Qwen2.5-14B-Instruct-bnb-4bit
Property | Value |
---|---|
Parameter Count | 8.37B |
License | Apache 2.0 |
Context Length | 131,072 tokens |
Paper | arXiv:2407.10671 |
Architecture | Transformers with RoPE, SwiGLU, RMSNorm |
What is Qwen2.5-14B-Instruct-bnb-4bit?
Qwen2.5-14B-Instruct-bnb-4bit is a 4-bit quantized version of the Qwen2.5 instruction-tuned language model, optimized for efficient deployment while maintaining performance. This model represents a significant advancement in the Qwen series, featuring enhanced capabilities in coding, mathematics, and multilingual support for over 29 languages.
Implementation Details
The model utilizes a sophisticated architecture with 48 layers and 40 attention heads for queries and 8 for key/values (GQA).
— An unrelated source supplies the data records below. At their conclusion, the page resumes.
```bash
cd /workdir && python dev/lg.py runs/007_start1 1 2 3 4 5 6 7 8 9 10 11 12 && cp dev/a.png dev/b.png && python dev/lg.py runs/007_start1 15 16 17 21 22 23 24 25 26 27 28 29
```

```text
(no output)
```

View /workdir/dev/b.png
It implements the latest advancements in transformer architecture, including RoPE positional embeddings, SwiGLU activations, and RMSNorm for enhanced stability and performance.
- 4-bit quantization for reduced memory footprint
- 131,072 token context length with YaRN scaling
- Generation capability up to 8,192 tokens
- Optimized for both CPU and GPU deployment
Core Capabilities
- Advanced instruction following and long-text generation
- Structured data understanding and JSON output generation
- Robust multilingual support across 29+ languages
- Enhanced coding and mathematical reasoning
- Improved role-play implementation and chatbot conditioning
Frequently Asked Questions
Q: What makes this model unique?
This model stands out for its efficient 4-bit quantization while maintaining the advanced capabilities of Qwen2.5, including exceptional long-context handling and multilingual support. It's particularly notable for its improved instruction following and structured data processing capabilities.
Q: What are the recommended use cases?
The model is ideal for applications requiring multilingual support, code generation, mathematical computations, and long-form content generation. It's particularly well-suited for chatbots, content generation systems, and applications requiring structured data processing.